When everyone but Connie, our protagonist, goes off to a barbecue, a man named Arnold Friend appears at the home and Connie is taken from her whimsical, juvenile worldview to something that is more closely related to the darkness of adulthood. Friend is not joyous, nor are his promises of getting what he wants--a position he assumes which negates all of Connie's agency.
There is a lot of symbolic actions in the tale and metaphor and not much of explicit direction. Connie's shift is not sudden, it's a prolonged evolution brought on by external stressors, and the end result leaves someone less than whole. It is an interesting tale, even a cautionary tale for young women, that is worth a read to experience but I do not find it to be ground-breaking or revolutionary. Maybe it would be more poignant and meaningful to me were I woman.
I didn't know this was based off of a real story until reading other reviews. I actually didn't know anything about this short story at all, I just read it from a list of suggested short stories for Halloween this year.
It was not for me. The writing style was meh; it didn't engage me at all and left me confused at parts (particularly when she tries to get the phone?). That's okay because I wasn't prepared or in the mood for this specific subject matter anyways and might not have been able to finish even a short story of an author who connected well with me.
A terrifying yet important story. This will hit a little to close to home for girls and guys may not understand it. That's why it's important for everybody, but men especially, to read this story. It gives them an insight into the fear women live with and the horrible things people go through.

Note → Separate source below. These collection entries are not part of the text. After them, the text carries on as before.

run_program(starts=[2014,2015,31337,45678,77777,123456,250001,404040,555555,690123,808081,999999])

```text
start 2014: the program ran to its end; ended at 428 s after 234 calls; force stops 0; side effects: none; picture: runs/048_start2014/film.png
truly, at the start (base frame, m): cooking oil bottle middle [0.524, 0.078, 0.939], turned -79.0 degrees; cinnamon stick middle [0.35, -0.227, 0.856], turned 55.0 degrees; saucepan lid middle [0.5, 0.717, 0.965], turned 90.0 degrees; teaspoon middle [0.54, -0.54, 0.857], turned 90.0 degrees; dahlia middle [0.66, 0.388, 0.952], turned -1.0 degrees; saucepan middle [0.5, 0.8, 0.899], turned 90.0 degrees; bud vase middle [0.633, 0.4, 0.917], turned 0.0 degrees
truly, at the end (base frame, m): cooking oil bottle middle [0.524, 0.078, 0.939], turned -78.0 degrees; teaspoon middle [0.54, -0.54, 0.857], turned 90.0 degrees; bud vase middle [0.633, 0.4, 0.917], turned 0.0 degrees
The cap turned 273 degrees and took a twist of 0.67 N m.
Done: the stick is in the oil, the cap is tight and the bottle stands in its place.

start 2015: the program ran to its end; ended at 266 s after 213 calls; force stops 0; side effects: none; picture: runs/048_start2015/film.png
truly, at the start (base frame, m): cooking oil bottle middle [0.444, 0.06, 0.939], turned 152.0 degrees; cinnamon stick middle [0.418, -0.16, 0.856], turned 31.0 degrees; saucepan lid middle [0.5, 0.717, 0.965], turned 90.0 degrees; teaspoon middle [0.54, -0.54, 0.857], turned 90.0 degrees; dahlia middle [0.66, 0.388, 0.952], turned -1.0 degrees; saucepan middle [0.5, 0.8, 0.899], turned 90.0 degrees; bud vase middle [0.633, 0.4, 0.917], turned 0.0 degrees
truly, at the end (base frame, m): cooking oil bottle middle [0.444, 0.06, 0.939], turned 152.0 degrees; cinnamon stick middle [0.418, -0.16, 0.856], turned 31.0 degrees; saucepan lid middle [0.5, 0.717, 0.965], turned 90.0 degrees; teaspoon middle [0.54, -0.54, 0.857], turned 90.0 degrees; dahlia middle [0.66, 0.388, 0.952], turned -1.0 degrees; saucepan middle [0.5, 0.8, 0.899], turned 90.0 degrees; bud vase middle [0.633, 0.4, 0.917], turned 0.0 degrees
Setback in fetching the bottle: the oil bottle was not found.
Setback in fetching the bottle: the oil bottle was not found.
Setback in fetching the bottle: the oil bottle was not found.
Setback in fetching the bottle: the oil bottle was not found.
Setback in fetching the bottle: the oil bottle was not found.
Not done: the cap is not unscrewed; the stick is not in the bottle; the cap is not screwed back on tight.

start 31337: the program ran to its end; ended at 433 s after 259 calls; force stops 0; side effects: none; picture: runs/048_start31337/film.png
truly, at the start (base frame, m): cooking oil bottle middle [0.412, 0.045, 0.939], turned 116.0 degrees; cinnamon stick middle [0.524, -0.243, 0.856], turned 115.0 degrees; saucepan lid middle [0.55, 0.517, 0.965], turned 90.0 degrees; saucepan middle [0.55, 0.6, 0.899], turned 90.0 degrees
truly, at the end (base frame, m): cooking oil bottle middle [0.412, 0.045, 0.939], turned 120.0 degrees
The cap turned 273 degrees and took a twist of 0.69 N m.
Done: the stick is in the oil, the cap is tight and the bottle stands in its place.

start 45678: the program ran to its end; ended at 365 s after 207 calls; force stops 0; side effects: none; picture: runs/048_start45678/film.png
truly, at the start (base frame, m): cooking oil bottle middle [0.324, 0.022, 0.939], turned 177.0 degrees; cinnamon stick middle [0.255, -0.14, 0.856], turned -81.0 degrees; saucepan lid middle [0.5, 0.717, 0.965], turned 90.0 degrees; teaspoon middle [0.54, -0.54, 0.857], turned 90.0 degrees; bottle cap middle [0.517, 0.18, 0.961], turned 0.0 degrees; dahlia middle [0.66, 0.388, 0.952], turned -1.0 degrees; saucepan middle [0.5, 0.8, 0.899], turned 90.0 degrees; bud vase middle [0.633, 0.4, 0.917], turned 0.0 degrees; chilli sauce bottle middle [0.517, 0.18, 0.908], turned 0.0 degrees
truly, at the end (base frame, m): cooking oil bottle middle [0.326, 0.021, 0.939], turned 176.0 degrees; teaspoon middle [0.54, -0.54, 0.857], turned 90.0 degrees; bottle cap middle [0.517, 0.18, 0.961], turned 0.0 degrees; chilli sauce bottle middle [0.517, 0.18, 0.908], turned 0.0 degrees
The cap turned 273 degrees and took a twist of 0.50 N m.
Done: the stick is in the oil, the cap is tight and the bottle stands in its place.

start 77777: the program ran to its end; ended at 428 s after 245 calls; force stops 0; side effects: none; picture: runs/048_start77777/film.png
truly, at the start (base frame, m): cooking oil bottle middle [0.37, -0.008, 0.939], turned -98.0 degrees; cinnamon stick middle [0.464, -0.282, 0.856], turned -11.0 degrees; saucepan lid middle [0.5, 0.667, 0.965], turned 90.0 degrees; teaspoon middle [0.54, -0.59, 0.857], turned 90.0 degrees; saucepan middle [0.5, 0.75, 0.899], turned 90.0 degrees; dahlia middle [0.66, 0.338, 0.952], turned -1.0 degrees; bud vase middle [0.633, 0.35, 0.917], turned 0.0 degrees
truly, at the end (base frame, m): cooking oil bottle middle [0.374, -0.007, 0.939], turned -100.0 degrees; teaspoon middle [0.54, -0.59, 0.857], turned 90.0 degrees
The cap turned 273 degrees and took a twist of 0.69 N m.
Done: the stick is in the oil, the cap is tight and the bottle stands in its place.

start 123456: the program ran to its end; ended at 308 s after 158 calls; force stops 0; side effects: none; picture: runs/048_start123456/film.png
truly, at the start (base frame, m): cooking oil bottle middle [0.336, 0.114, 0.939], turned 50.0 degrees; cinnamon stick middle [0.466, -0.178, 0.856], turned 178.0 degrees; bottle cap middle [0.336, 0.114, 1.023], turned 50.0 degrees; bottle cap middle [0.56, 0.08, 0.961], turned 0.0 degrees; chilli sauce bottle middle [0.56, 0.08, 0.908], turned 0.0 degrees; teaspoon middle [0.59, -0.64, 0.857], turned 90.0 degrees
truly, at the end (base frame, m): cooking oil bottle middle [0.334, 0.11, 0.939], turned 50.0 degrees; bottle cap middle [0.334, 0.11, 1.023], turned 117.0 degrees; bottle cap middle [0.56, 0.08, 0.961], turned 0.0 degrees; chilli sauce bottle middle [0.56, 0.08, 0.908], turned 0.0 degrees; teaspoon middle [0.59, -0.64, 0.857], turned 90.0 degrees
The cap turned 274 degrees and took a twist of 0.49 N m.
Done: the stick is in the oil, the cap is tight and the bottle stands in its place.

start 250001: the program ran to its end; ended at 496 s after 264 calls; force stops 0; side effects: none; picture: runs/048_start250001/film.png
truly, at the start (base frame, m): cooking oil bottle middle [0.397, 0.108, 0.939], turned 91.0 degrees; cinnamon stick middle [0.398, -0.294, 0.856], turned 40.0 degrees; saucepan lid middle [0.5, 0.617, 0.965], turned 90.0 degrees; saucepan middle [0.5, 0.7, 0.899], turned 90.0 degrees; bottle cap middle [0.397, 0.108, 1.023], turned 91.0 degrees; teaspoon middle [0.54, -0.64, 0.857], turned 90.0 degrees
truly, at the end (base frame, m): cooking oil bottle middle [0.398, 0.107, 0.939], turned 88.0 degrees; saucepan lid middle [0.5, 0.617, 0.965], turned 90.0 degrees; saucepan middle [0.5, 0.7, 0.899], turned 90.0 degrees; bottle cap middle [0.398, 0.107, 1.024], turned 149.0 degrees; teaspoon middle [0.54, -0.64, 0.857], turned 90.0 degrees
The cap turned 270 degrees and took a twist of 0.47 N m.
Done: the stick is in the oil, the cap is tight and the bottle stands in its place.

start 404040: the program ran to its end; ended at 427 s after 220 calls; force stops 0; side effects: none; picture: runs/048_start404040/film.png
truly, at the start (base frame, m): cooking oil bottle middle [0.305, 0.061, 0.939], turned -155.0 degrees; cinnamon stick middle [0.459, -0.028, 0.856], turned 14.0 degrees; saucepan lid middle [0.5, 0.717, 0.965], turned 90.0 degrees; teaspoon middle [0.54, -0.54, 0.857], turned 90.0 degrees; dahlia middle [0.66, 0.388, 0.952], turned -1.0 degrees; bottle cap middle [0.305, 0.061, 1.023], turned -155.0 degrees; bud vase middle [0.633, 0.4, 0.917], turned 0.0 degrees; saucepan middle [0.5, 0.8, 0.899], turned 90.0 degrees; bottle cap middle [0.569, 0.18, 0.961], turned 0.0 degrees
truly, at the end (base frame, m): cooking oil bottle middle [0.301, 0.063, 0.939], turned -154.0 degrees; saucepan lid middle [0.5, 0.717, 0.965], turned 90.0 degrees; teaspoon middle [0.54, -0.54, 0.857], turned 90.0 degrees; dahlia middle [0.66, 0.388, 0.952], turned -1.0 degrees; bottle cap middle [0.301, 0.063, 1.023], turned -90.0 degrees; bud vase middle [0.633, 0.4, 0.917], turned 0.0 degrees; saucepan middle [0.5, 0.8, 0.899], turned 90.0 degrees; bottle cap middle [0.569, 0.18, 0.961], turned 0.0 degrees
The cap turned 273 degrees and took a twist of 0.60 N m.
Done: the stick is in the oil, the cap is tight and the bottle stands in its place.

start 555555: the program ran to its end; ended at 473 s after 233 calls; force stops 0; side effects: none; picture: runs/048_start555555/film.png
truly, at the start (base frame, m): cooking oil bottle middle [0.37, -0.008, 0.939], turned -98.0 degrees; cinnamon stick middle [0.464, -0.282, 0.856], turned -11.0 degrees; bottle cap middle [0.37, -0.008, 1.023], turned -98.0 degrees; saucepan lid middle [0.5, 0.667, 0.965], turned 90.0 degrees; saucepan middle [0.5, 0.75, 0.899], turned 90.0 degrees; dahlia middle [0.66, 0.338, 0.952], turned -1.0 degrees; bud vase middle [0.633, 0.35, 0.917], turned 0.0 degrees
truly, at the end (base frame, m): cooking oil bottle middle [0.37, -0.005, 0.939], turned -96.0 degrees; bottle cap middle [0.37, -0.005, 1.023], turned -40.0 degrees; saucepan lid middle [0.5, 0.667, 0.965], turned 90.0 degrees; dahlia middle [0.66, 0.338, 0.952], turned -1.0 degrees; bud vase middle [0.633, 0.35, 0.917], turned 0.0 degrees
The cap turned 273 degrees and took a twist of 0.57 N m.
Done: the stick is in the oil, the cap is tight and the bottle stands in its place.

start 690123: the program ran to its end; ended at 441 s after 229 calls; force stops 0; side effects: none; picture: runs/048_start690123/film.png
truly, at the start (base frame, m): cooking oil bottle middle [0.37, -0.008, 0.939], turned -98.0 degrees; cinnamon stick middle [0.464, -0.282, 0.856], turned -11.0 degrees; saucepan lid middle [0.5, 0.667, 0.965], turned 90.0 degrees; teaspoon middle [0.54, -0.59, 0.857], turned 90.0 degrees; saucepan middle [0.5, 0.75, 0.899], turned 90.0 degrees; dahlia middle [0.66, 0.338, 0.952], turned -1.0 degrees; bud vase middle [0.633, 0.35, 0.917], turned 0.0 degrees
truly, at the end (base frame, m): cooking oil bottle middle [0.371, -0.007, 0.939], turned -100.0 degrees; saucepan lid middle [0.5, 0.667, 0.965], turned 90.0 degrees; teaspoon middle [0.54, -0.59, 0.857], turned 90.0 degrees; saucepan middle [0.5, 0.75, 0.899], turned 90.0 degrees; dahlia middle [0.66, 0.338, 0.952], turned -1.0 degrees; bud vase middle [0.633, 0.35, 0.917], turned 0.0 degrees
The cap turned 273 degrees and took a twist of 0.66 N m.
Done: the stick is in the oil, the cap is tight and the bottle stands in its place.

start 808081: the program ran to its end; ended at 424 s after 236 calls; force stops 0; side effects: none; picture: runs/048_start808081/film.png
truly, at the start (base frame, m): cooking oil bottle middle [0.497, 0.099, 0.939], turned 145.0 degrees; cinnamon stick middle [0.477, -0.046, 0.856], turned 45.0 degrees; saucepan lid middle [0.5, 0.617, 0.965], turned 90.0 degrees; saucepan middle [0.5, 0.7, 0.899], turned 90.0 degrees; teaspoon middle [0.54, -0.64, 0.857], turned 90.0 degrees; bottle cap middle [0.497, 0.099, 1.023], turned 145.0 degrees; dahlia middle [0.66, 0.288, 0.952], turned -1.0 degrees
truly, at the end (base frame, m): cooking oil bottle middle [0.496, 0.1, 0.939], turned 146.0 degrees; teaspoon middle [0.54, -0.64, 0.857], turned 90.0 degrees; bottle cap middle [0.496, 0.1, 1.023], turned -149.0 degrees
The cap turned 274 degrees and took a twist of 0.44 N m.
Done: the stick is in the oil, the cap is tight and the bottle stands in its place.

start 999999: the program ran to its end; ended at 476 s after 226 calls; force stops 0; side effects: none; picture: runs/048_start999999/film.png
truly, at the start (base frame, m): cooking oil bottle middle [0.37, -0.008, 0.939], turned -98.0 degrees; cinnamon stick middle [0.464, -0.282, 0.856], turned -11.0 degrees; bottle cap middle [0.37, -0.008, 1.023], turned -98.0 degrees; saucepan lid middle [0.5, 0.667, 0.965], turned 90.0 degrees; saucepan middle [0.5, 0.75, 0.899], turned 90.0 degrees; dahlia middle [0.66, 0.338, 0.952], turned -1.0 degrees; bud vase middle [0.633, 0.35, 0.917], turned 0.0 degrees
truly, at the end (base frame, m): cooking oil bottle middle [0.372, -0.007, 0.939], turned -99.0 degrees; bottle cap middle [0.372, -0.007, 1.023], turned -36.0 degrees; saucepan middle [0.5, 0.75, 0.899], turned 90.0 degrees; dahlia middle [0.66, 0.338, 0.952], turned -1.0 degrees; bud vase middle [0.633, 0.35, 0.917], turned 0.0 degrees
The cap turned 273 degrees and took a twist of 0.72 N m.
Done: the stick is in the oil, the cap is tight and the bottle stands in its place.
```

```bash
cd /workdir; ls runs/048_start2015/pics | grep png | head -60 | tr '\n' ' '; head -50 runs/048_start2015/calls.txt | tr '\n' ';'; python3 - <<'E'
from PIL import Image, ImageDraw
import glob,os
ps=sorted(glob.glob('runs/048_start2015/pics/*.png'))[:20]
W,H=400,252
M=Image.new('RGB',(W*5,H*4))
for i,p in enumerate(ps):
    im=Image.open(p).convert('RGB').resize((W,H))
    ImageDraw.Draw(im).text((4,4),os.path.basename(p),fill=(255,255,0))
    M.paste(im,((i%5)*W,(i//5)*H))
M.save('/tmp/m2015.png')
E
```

Human trafficking and more specifically sex trafficking and sexual abuse and rape are all real problems.
I did not like this story because it made me so uncomfortable and fearful. However that's why it is important and necessary.
Well, of course I read this short story because it had initially been titled "Death and the Maiden". If you ask me, it's the typical English class assignment read, in that it offers so much material for literal analysis (which I immediately googled, to see if my own theories are shared by other readers). I loved it! Where are You Going, Where have you Been made me miss school and the careless days when I was still much like Ellie.
She felt her pounding heart. Her hand seemed to enclose it. She thought for the first time in her life that it was nothing that was hers, that belonged to her, but just a pounding, living thing inside this body that wasn’t really hers either.